McCain: My Surge = Your Progress

By Marc Ambinder
Jul 19 2008, 5:50 PM ET Comment

Here's the McCain campaign's response to the news of the day. It's considerably more optimistic and hard-headed than the utterance from the anonymous Republican strategist i quoted below.


"Let’s be clear, the only reason that the conversation about reducing troop levels in Iraq is happening is because John McCain challenged the failed Rumsfield-strategy in Iraq and argued for the surge strategy that is responsible for the successes we’ve achieved and which Barack Obama opposed.
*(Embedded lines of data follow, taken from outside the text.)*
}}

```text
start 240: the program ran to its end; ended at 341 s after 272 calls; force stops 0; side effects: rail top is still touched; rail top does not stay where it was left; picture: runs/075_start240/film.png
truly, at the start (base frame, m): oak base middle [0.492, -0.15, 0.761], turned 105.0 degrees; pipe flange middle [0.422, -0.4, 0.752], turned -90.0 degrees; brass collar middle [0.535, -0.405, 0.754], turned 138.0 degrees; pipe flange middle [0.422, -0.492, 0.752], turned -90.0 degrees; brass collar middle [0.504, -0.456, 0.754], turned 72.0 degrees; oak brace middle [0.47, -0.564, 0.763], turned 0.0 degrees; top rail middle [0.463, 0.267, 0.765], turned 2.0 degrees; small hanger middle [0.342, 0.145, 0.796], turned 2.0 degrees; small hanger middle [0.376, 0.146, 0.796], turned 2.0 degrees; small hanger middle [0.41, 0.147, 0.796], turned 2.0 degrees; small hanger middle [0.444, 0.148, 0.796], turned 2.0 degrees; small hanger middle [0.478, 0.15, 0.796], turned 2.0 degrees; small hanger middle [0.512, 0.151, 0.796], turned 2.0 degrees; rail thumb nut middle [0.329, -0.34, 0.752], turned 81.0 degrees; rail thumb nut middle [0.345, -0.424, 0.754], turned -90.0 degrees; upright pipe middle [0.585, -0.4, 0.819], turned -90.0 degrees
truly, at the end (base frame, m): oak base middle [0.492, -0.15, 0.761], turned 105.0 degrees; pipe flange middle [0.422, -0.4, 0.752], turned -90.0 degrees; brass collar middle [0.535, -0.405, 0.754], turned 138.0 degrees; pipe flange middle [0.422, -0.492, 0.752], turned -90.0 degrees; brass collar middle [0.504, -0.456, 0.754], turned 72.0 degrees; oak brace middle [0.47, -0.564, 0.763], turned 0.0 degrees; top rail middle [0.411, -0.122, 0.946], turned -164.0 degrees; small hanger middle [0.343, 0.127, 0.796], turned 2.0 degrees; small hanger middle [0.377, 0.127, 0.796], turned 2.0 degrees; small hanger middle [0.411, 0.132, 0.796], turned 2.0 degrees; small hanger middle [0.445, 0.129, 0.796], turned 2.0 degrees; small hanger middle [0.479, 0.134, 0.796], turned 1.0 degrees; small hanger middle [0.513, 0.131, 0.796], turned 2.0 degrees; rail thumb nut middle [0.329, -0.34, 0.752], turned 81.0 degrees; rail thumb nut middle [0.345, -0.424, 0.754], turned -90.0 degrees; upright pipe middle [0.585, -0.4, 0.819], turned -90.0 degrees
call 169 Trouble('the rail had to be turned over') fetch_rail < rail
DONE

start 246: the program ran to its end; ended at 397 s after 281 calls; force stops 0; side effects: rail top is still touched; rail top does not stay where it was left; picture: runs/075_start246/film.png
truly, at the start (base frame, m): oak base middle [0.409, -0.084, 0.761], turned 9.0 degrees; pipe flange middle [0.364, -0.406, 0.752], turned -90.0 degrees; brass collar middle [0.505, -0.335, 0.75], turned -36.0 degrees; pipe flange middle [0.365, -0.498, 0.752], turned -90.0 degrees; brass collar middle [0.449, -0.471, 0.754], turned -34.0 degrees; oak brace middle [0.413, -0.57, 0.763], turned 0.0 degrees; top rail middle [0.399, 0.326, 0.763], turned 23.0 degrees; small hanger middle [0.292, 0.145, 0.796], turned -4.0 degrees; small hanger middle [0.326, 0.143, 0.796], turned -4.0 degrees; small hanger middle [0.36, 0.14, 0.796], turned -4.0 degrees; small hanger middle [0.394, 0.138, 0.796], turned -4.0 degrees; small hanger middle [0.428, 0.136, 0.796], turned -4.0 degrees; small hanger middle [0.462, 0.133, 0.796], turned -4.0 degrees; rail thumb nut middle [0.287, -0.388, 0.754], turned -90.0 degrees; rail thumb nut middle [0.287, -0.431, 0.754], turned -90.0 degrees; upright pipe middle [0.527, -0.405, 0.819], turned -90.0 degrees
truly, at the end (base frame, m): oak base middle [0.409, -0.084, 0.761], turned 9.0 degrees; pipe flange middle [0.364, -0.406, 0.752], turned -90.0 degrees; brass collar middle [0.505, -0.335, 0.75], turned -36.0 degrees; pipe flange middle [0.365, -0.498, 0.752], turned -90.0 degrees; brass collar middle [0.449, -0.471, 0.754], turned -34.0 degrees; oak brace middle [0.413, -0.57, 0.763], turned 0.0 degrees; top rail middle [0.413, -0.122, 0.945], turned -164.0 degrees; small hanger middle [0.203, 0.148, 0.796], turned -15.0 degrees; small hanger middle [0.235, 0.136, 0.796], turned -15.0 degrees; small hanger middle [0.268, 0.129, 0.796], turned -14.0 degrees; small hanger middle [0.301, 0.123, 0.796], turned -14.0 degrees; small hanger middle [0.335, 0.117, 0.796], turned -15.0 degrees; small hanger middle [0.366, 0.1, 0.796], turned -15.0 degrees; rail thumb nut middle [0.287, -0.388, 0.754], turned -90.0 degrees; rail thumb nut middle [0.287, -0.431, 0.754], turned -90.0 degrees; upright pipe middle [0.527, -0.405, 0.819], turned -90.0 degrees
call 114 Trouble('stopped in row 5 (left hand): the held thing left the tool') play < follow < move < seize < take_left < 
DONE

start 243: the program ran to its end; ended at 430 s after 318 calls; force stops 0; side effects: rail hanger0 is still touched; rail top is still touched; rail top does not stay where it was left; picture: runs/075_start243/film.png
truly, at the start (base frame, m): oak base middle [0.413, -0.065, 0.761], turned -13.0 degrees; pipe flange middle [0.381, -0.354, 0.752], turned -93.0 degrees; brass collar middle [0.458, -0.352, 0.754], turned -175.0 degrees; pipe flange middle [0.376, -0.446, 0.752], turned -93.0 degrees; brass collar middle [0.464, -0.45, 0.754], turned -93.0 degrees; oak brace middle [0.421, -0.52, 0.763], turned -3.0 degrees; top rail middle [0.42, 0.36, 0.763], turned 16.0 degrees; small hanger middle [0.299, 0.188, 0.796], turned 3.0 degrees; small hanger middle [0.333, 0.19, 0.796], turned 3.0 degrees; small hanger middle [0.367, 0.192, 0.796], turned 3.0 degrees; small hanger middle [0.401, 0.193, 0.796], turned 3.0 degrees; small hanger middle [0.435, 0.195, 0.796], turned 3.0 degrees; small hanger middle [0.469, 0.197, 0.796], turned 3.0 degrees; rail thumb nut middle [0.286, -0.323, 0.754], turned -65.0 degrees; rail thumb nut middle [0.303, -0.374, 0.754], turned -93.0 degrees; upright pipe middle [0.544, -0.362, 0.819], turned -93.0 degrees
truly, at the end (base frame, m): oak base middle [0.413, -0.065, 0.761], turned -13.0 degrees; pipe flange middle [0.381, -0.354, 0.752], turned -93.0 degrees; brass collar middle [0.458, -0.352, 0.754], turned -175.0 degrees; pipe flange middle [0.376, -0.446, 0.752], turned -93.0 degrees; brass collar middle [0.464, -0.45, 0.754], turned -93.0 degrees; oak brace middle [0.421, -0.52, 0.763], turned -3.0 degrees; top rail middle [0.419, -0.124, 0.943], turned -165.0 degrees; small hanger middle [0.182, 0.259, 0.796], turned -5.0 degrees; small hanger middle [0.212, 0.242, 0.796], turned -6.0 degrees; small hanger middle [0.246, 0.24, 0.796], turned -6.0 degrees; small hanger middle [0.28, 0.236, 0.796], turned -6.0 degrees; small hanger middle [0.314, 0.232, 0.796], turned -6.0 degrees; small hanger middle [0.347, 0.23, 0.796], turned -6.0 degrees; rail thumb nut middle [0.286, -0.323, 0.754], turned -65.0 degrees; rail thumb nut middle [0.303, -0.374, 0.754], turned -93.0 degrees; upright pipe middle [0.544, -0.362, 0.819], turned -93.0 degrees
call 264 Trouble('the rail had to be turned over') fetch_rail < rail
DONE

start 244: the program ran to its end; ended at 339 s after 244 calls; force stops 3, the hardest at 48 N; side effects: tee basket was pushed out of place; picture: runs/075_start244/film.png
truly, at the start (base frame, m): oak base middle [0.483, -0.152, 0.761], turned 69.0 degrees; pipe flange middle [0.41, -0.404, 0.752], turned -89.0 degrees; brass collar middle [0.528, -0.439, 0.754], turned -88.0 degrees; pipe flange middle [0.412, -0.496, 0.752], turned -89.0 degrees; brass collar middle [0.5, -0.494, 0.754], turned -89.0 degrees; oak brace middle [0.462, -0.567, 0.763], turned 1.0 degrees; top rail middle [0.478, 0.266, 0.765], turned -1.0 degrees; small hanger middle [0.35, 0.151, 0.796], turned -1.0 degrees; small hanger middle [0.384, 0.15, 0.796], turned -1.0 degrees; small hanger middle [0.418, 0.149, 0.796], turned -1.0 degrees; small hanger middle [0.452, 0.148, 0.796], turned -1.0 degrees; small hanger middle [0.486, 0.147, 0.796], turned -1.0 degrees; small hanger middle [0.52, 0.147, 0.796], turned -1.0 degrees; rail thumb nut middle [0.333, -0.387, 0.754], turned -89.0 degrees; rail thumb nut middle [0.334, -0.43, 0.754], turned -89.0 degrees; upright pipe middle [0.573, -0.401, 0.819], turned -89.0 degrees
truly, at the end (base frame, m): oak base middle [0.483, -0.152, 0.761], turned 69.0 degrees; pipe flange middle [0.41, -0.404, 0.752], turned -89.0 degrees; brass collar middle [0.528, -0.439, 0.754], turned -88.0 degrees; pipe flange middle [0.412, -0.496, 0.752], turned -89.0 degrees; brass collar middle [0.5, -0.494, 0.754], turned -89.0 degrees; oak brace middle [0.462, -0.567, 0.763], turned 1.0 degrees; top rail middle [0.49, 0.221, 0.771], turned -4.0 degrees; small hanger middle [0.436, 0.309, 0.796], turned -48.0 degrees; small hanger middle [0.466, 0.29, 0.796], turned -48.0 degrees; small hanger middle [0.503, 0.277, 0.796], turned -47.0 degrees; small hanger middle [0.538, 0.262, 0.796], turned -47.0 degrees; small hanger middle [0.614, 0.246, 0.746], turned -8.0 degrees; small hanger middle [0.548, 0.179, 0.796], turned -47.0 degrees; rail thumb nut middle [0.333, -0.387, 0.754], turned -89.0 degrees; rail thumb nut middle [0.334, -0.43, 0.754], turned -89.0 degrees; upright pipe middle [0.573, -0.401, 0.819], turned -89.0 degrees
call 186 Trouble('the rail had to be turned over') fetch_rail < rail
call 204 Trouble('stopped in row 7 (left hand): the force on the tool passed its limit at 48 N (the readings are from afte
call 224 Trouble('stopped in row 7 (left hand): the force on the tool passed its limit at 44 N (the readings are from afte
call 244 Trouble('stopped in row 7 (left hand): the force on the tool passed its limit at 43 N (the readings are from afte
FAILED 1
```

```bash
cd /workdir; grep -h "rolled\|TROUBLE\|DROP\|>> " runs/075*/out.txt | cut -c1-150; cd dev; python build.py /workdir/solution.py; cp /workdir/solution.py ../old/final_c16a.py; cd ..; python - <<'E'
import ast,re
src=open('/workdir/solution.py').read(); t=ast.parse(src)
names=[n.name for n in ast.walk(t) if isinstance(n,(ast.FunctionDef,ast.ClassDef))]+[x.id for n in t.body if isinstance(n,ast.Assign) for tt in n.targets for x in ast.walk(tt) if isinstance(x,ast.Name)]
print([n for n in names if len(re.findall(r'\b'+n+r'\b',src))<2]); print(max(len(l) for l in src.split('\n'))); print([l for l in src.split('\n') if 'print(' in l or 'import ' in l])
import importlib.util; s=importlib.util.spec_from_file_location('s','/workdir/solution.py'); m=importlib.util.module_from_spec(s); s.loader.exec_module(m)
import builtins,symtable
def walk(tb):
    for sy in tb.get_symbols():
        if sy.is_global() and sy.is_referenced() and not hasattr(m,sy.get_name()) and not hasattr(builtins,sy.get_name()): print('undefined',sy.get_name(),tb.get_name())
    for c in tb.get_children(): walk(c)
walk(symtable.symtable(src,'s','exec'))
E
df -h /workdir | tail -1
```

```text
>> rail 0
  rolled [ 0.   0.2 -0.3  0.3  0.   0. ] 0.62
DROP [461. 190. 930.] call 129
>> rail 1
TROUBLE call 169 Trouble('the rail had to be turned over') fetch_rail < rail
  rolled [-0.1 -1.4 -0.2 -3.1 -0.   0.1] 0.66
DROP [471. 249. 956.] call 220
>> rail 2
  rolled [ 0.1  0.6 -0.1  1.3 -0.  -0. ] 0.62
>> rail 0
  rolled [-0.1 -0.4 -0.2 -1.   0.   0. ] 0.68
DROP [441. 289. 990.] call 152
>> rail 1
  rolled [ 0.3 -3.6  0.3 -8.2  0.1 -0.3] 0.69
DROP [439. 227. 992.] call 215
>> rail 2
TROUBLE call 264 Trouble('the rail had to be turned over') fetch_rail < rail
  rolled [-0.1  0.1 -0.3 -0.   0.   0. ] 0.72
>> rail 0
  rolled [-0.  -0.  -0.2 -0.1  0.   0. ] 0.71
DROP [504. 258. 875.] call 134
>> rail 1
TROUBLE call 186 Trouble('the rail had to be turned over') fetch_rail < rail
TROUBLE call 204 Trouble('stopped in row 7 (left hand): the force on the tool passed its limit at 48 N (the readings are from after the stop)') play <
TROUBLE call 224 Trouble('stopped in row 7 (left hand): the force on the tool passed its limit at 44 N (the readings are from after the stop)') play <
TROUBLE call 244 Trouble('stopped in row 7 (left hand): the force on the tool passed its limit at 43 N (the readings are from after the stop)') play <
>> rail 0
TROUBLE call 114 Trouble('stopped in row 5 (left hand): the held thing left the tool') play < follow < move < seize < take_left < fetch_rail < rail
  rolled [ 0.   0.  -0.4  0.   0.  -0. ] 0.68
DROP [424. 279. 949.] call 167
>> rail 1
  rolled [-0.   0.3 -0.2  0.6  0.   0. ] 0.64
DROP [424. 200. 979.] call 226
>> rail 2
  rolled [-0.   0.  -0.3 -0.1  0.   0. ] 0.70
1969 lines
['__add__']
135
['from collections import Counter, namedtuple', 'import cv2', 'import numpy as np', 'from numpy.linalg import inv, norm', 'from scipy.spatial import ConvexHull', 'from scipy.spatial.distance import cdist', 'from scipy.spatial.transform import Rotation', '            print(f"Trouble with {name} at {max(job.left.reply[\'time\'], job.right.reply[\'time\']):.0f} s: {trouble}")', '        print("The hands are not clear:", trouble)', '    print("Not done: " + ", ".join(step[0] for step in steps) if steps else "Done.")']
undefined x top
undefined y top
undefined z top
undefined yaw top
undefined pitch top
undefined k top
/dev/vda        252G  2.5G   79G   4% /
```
Unlike Barack Obama, John McCain has never ignored the facts on the ground in Iraq, he’s never avoided the warzone before proposing new strategy, and he’s never voted against funding our troops in the field. If John McCain was following Barack Obama’s lead on foreign policy, the United States would have already withdrawn from Iraq in a humiliating defeat at the hands of al Qaeda.” ---Tucker Bounds, spokesman John McCain 2008.

The upshot here is that many Republican strategists think that Iraq remains an albatross around McCain's neck even though McCain has a very solid case to make about his political courage and his judgment. The Republican id is still smarting from the 2006 election smackdown, and the consequence of McCain's good judgment may well help his opponent, politically. Maliki has his elections to deal with., too, but knowing everything he knows and crediting the surge with security gains, he likes Obama's proposal -- or doesn't mind being associated with it.